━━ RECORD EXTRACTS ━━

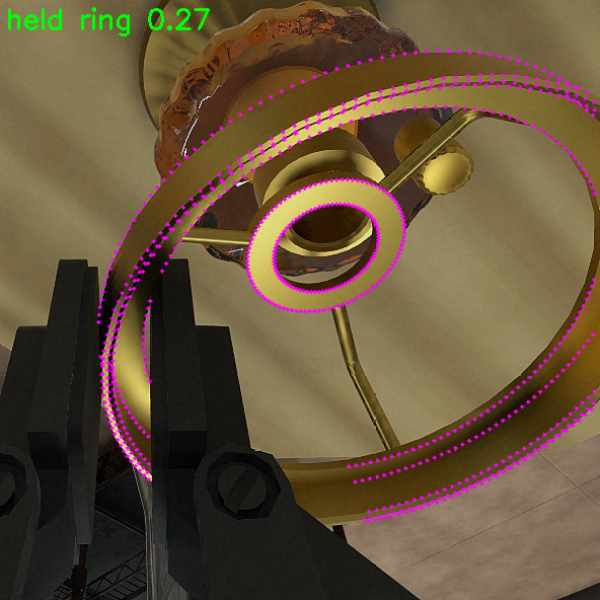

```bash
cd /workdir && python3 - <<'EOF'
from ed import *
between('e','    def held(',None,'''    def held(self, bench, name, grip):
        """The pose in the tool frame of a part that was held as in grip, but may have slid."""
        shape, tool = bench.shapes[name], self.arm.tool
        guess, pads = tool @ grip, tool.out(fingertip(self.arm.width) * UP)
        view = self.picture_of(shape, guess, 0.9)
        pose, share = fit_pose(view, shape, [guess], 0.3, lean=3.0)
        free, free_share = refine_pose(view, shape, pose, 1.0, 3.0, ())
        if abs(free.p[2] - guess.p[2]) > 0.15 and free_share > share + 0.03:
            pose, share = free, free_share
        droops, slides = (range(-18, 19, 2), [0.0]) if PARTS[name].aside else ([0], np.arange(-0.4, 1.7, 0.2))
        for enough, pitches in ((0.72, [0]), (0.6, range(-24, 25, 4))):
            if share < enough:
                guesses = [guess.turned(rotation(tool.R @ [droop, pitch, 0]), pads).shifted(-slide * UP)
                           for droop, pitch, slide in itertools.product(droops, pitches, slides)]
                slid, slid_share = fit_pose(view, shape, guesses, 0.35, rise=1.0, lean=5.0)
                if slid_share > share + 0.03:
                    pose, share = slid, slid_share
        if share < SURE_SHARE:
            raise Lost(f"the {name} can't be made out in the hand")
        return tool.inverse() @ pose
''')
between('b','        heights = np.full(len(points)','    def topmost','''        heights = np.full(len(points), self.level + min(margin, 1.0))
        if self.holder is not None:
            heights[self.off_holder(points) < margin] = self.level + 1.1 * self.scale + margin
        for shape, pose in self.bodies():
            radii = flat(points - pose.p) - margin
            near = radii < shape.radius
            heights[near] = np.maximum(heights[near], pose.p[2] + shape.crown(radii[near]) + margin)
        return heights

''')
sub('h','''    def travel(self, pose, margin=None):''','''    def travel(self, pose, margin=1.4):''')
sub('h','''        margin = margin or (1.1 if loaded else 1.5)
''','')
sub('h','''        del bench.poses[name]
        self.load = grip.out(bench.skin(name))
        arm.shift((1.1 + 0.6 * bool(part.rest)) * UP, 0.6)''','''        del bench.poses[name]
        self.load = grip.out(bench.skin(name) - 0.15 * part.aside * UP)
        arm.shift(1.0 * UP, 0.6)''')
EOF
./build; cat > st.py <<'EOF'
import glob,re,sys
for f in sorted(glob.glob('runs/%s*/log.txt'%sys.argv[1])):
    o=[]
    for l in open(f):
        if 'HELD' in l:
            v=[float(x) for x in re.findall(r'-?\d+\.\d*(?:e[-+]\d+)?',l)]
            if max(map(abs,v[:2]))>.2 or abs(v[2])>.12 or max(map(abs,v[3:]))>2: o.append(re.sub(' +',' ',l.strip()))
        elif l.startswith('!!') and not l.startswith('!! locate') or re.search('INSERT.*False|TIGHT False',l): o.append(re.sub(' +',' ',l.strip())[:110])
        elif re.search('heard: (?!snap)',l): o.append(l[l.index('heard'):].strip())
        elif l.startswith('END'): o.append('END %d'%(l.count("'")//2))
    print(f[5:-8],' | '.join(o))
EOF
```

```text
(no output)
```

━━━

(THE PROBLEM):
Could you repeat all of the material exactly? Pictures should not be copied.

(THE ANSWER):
```bash
cd /workdir && python3 - <<'EOF'
from ed import *
between('e','    def held(',None,'''    def held(self, bench, name, grip):
        """The pose in the tool frame of a part that was held as in grip, but may have slid."""
        shape, tool = bench.shapes[name], self.arm.tool
        guess, pads = tool @ grip, tool.out(fingertip(self.arm.width) * UP)
        view = self.picture_of(shape, guess, 0.9)
        pose, share = fit_pose(view, shape, [guess], 0.3, lean=3.0)
        free, free_share = refine_pose(view, shape, pose, 1.0, 3.0, ())
        if abs(free.p[2] - guess.p[2]) > 0.15 and free_share > share + 0.03:
            pose, share = free, free_share
        droops, slides = (range(-18, 19, 2), [0.0]) if PARTS[name].aside else ([0], np.arange(-0.4, 1.7, 0.2))
        for enough, pitches in ((0.72, [0]), (0.6, range(-24, 25, 4))):
            if share < enough:
                guesses = [guess.turned(rotation(tool.R @ [droop, pitch, 0]), pads).shifted(-slide * UP)
                           for droop, pitch, slide in itertools.product(droops, pitches, slides)]
                slid, slid_share = fit_pose(view, shape, guesses, 0.35, rise=1.0, lean=5.0)
                if slid_share > share + 0.03:
                    pose, share = slid, slid_share
        if share < SURE_SHARE:
            raise Lost(f"the {name} can't be made out in the hand")
        return tool.inverse() @ pose
''')
between('b','        heights = np.full(len(points)','    def topmost','''        heights = np.full(len(points), self.level + min(margin, 1.0))
        if self.holder is not None:
            heights[self.off_holder(points) < margin] = self.level + 1.1 * self.scale + margin
        for shape, pose in self.bodies():
            radii = flat(points - pose.p) - margin
            near = radii < shape.radius
            heights[near] = np.maximum(heights[near], pose.p[2] + shape.crown(radii[near]) + margin)
        return heights

''')
sub('h','''    def travel(self, pose, margin=None):''','''    def travel(self, pose, margin=1.4):''')
sub('h','''        margin = margin or (1.1 if loaded else 1.5)
''','')
sub('h','''        del bench.poses[name]
        self.load = grip.out(bench.skin(name))
        arm.shift((1.1 + 0.6 * bool(part.rest)) * UP, 0.6)''','''        del bench.poses[name]
        self.load = grip.out(bench.skin(name) - 0.15 * part.aside * UP)
        arm.shift(1.0 * UP, 0.6)''')
EOF
./build; cat > st.py <<'EOF'
import glob,re,sys
for f in sorted(glob.glob('runs/%s*/log.txt'%sys.argv[1])):
    o=[]
    for l in open(f):
        if 'HELD' in l:
            v=[float(x) for x in re.findall(r'-?\d+\.\d*(?:e[-+]\d+)?',l)]
            if max(map(abs,v[:2]))>.2 or abs(v[2])>.12 or max(map(abs,v[3:]))>2: o.append(re.sub(' +',' ',l.strip()))
        elif l.startswith('!!') and not l.startswith('!! locate') or re.search('INSERT.*False|TIGHT False',l): o.append(re.sub(' +',' ',l.strip())[:110])
        elif re.search('heard: (?!snap)',l): o.append(l[l.index('heard'):].strip())
        elif l.startswith('END'): o.append('END %d'%(l.count("'")//2))
    print(f[5:-8],' | '.join(o))
EOF
```

```text
(no output)
```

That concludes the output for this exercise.